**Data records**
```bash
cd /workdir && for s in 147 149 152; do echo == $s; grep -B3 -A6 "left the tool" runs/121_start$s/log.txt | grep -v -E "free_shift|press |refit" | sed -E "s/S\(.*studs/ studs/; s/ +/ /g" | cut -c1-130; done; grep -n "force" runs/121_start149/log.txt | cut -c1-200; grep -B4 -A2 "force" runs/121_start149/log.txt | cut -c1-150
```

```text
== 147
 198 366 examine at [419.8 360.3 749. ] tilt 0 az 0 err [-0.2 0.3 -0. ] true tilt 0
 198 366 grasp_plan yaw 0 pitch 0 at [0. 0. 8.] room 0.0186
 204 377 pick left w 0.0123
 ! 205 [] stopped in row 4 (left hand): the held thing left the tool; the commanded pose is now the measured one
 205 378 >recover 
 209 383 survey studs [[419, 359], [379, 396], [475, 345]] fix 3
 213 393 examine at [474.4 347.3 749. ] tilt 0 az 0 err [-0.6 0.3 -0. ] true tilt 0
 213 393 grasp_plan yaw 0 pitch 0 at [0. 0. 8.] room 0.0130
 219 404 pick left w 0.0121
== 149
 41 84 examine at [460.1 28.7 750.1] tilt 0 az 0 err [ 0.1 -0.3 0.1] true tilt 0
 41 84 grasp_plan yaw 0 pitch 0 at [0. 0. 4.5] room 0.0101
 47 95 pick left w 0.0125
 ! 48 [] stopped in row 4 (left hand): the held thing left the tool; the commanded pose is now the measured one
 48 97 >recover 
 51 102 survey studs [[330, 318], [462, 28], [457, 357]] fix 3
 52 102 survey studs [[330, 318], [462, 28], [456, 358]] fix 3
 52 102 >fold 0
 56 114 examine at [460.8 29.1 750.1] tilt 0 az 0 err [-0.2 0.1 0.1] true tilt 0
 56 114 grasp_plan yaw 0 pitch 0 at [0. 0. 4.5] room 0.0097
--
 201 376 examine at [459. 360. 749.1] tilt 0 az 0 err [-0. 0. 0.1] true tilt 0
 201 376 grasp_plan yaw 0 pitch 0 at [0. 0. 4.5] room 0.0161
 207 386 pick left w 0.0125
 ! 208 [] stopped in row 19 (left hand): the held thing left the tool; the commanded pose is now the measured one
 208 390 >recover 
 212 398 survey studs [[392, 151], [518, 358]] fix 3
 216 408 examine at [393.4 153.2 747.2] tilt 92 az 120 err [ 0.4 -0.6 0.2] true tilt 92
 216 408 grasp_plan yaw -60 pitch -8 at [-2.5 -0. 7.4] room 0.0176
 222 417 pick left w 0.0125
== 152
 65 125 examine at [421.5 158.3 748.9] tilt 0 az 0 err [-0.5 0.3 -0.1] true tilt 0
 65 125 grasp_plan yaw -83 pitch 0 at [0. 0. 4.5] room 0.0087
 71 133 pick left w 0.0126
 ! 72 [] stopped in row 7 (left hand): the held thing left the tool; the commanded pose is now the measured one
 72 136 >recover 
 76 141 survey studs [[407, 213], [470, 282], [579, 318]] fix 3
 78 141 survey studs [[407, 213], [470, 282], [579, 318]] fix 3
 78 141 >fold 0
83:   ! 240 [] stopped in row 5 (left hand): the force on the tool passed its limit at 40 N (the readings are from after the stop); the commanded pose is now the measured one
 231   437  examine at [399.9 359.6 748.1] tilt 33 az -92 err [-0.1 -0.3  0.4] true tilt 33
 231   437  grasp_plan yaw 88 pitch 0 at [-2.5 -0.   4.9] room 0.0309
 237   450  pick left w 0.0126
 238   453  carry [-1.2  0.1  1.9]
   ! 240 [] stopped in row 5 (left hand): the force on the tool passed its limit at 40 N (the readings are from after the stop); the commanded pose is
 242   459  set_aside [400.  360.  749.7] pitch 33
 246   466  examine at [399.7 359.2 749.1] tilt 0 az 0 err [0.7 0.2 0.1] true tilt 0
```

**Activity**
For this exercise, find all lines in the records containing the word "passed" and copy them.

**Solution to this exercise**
83:   ! 240 [] stopped in row 5 (left hand): the force on the tool passed its limit at 40 N (the readings are from after the stop); the commanded pose is now the measured one
   ! 240 [] stopped in row 5 (left hand): the force on the tool passed its limit at 40 N (the readings are from after the stop); the commanded pose is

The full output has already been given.